NEW YORK — Two employee-led organizations advocating for diversity in the PR and advertising industries have formally joined forces, creating a united front in their effort to hold agencies accountable for racial inequities — and push for change.

The merger of Hold the PRess and the ad industry’s 600 & Rising creates a movement more than 3,800 people strong, a group of both Black employees and non-Black allies bound by their common goal of having PR, ad and marketing agencies answer demands aimed at disassembling systemic racism in the communications business.

Hold the PRess, which has garnered more than 300 petitioners, is lobbying the industry to come clean by July 31 in terms of providing the number of their Black employees, including executives; accounts that are Black-owned businesses; and diversity & inclusion action plans. Agencies that have not shared their diversity data and action plans to diversify moving forward will be listed on the group's website beginning in August.

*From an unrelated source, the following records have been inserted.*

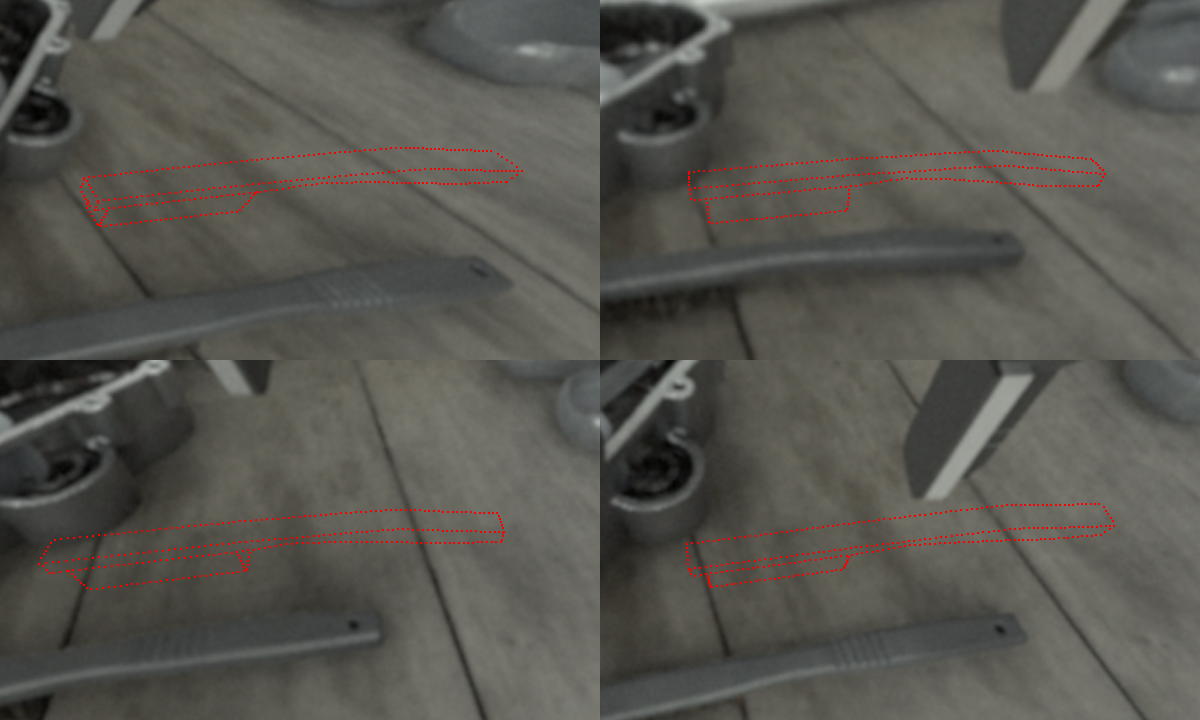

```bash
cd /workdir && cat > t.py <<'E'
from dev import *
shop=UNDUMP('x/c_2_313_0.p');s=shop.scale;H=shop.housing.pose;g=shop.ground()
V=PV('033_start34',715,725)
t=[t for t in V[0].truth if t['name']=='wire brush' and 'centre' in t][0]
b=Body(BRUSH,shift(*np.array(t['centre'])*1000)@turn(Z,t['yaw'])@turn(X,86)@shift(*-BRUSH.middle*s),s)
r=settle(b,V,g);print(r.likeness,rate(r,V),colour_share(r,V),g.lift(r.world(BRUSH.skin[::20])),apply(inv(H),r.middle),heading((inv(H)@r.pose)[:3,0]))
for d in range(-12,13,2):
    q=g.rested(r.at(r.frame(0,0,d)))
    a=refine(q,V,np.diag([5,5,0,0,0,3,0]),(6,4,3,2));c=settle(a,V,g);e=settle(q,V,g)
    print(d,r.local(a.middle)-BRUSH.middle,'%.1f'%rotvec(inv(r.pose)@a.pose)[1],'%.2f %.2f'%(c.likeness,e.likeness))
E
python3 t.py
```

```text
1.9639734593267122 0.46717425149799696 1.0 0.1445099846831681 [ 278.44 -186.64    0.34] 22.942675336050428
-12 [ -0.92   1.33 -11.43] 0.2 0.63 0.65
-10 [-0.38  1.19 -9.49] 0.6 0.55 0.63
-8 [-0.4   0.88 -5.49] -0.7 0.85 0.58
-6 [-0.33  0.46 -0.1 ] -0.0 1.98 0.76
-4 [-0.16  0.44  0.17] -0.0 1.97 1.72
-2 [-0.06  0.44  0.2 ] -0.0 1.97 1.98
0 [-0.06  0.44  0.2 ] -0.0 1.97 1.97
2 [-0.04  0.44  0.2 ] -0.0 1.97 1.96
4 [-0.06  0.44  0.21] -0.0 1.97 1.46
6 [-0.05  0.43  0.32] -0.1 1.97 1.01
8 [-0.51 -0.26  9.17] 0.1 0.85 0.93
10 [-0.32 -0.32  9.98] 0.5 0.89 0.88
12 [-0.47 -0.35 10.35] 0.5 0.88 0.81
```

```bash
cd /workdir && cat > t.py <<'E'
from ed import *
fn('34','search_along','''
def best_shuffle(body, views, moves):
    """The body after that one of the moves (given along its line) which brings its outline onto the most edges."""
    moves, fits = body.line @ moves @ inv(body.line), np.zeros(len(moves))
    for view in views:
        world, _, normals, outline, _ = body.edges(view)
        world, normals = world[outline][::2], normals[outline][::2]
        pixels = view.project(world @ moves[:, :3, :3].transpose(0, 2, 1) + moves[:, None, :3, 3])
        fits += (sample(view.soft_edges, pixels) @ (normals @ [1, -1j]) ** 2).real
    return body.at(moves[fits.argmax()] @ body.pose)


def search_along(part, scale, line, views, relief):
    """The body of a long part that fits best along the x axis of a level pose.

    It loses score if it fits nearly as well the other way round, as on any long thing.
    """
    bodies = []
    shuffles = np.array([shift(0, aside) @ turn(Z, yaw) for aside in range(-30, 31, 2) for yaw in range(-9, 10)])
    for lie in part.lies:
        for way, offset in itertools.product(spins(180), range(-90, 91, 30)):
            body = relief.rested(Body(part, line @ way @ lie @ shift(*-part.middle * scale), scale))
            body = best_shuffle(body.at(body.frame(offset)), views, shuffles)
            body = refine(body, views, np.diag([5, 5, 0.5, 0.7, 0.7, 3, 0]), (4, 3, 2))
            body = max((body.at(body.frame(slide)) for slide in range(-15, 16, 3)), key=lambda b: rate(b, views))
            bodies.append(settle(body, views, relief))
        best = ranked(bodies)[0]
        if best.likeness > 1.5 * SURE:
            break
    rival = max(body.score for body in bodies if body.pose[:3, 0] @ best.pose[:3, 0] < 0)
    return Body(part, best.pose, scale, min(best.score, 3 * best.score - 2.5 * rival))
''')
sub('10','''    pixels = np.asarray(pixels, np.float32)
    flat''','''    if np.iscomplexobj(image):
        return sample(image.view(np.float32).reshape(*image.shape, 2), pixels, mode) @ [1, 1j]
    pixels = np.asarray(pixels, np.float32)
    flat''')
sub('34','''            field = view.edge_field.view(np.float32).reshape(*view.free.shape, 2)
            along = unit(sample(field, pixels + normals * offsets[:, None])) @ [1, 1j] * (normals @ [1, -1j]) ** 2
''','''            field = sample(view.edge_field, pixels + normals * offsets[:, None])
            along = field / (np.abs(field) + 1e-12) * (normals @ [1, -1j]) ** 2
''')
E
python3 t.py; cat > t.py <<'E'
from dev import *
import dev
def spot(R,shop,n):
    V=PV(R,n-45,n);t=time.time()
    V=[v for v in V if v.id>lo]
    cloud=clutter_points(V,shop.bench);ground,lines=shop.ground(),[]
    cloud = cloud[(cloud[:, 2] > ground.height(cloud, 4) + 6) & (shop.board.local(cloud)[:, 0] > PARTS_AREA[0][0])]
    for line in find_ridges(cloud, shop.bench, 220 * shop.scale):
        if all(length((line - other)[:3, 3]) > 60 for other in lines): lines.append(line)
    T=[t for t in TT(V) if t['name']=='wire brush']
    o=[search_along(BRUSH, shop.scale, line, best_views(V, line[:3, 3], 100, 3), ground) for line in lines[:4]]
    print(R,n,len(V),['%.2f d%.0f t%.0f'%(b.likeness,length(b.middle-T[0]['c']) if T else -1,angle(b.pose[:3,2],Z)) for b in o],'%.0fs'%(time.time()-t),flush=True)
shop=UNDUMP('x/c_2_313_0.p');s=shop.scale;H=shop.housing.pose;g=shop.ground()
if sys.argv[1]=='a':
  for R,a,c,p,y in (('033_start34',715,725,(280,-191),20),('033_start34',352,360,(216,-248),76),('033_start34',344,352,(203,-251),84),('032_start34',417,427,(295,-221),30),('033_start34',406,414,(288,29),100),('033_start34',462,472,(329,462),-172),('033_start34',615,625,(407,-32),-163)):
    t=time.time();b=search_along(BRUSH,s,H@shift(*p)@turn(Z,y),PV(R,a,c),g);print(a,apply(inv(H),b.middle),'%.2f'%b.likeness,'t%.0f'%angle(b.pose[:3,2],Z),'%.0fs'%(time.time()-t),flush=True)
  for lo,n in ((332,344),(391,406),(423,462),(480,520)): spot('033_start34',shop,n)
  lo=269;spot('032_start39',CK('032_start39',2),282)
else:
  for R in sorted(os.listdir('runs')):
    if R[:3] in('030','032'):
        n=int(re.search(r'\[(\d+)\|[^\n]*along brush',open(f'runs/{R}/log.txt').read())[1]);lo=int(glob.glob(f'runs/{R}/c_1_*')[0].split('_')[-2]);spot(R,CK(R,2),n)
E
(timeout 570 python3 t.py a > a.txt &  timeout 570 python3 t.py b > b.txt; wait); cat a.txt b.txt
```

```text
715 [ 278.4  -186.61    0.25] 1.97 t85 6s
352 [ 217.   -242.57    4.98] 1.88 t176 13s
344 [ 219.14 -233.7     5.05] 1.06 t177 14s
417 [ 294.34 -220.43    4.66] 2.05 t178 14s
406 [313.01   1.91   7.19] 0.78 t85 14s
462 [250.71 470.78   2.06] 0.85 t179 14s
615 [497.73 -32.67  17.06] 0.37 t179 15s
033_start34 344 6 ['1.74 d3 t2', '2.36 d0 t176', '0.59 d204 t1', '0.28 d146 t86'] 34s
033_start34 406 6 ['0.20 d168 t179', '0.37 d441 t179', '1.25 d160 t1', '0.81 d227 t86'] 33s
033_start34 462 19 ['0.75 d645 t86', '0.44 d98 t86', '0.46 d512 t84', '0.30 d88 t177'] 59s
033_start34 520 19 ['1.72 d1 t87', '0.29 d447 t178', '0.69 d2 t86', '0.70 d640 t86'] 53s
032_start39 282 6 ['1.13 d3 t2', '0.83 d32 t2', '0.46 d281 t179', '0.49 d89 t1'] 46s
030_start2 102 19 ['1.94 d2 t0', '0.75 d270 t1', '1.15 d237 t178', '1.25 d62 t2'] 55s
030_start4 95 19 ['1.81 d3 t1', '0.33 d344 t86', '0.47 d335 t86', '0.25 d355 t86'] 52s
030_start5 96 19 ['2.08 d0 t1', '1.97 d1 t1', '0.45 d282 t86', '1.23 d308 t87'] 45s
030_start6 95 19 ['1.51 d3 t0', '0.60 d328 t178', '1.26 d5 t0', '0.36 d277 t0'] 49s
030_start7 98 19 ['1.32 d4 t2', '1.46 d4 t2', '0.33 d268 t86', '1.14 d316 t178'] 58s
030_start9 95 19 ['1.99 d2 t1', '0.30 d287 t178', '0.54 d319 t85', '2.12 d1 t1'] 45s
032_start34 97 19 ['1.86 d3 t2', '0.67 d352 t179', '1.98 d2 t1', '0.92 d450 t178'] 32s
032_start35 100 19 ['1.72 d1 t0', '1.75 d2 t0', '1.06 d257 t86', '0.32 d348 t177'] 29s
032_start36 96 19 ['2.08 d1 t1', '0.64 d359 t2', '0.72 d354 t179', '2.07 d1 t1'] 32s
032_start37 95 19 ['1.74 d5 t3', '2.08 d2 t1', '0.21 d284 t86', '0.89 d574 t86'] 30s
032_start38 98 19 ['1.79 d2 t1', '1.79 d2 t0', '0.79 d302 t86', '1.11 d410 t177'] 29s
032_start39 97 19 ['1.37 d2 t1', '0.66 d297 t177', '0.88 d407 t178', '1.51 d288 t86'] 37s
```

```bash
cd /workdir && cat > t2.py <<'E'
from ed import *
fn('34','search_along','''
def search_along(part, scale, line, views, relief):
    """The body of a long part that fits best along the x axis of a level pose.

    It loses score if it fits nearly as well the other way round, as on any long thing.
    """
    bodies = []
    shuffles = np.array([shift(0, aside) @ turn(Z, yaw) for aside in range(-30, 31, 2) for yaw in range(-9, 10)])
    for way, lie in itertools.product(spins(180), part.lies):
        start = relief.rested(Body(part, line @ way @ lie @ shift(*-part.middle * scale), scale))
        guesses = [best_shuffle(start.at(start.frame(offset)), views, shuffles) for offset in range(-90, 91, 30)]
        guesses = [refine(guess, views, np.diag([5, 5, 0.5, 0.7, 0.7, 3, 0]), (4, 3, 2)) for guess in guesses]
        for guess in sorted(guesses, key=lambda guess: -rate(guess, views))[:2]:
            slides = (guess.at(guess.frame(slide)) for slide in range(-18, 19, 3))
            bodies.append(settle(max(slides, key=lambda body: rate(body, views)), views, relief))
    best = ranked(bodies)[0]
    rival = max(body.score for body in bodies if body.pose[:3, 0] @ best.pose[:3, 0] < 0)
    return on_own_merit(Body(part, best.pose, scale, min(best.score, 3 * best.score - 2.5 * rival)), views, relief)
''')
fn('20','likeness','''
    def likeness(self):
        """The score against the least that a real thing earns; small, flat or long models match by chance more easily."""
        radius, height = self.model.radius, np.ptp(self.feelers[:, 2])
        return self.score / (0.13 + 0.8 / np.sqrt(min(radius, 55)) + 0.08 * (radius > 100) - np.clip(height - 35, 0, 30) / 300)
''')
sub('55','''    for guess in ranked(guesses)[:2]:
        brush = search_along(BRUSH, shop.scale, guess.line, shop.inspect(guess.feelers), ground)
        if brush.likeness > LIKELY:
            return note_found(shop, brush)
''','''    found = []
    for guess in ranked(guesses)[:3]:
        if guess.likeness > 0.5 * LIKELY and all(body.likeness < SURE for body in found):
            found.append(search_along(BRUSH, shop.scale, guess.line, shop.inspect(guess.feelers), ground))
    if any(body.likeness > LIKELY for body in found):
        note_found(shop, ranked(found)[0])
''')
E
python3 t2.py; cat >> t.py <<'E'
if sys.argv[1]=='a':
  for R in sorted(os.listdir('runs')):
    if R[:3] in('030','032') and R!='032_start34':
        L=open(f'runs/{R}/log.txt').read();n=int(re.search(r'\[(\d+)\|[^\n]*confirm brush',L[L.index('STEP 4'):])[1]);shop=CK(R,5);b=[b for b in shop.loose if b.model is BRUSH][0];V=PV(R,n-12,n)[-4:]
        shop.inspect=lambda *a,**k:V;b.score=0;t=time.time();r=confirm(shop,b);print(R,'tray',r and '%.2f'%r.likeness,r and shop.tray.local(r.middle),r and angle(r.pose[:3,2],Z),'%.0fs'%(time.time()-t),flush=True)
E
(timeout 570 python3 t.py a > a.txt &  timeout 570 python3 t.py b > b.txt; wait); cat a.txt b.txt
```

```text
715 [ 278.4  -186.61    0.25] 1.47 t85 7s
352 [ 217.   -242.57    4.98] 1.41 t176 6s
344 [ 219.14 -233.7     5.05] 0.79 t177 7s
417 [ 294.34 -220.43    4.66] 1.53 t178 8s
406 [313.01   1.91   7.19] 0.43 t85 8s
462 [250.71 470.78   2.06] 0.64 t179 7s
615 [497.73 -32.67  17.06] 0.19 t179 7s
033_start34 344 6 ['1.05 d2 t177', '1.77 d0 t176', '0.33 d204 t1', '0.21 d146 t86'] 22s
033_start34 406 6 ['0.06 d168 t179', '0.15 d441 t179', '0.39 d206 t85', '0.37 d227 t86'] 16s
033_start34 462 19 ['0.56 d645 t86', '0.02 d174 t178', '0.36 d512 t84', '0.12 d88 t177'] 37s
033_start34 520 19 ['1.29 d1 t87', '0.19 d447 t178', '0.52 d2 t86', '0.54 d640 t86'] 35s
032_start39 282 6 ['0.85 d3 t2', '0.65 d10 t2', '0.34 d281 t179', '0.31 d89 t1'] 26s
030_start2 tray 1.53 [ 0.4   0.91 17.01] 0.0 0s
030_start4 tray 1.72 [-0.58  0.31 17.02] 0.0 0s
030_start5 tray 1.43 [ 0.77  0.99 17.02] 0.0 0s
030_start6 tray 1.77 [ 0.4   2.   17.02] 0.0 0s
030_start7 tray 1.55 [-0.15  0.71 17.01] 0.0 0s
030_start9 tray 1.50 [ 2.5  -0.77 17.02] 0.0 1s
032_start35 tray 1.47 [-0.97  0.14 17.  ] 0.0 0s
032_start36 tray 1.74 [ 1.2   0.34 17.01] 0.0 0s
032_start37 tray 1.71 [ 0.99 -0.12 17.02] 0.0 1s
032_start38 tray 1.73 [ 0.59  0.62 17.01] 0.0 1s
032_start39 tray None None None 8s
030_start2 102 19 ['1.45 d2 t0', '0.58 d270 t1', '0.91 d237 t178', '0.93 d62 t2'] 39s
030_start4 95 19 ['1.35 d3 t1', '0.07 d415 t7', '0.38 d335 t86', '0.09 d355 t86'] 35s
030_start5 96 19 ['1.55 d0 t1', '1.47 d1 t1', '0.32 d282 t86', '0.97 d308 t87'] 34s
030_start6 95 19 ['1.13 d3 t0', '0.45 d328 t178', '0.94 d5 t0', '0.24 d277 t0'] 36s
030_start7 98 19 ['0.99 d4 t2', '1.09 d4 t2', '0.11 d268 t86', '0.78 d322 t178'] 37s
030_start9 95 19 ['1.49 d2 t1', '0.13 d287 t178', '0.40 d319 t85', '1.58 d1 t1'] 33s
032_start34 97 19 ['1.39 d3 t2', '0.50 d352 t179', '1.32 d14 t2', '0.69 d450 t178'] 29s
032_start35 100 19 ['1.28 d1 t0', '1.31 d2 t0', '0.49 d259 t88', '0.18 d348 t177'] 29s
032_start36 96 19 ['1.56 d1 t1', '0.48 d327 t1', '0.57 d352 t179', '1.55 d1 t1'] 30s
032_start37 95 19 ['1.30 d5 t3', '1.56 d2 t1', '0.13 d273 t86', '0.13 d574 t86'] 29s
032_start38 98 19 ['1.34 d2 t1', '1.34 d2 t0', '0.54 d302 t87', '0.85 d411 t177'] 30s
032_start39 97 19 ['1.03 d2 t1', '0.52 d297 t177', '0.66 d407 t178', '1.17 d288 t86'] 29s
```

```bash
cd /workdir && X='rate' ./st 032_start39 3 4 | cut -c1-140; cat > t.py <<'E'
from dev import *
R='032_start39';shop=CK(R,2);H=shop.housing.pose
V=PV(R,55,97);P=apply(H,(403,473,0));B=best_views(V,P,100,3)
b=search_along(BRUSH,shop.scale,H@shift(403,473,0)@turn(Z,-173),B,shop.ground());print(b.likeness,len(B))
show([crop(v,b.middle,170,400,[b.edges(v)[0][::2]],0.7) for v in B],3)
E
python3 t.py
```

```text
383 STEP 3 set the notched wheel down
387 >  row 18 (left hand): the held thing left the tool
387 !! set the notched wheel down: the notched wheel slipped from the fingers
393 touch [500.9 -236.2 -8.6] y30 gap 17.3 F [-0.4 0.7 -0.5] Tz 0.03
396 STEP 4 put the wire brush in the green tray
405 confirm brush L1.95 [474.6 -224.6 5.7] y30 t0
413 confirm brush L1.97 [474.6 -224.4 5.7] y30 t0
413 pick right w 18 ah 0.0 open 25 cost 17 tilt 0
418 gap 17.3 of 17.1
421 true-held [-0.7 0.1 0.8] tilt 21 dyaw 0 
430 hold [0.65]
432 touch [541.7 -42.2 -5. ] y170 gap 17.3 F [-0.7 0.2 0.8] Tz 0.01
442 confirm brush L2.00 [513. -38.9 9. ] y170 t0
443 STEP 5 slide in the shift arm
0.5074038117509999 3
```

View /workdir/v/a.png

Launched in June by four Black women who work in PR — Sade Ayodele, Nysah Warren, Fatou Barry and Enoma Owens — Hold The PRess was created in response to agencies' early responses to recent civil rights protests, which organizers called “tone-deaf and out-of-touch messages on their social media channels as a sign of solidarity with the Black Lives Matter movement.”

600 & Rising, meantime, has called on the ad industry to answer 12 demands aimed at diversifying agencies including committing to improving Black representation at all staff levels including leadership; tracking and publicly reporting diversity data on an annual basis; and auditing policies and culture to ensure equity and inclusion. WPP has committed to taking all 12 of those actions, including publishing the diversity data for the company as a whole.

Hold the PRess will operate as an extension of 600 & Rising, maintaining its focus on PR agencies. According to the Harvard Business Review's analysis of the federal labor statistics, the public relations industry is 89.7% White, 8.3% Black, 2.6% Asian and 5.7% Hispanic or Latinx.

“Hold the PRess has always been about truly holding the public relations industry accountable for its lack of diversity,” said Ayodele. “By collaborating with 600 & Rising, we are able to bring a cohesive front to advertising and public relations and be coordinated in the steps toward meaningful change for Black talent. We’re looking forward to working together to make progress a reality.”

Ayodele has been named to 600 & Rising's board of directors as the PR agency relations chair. The remaining founders will assume roles on 600 & Rising's PR agency relations committee.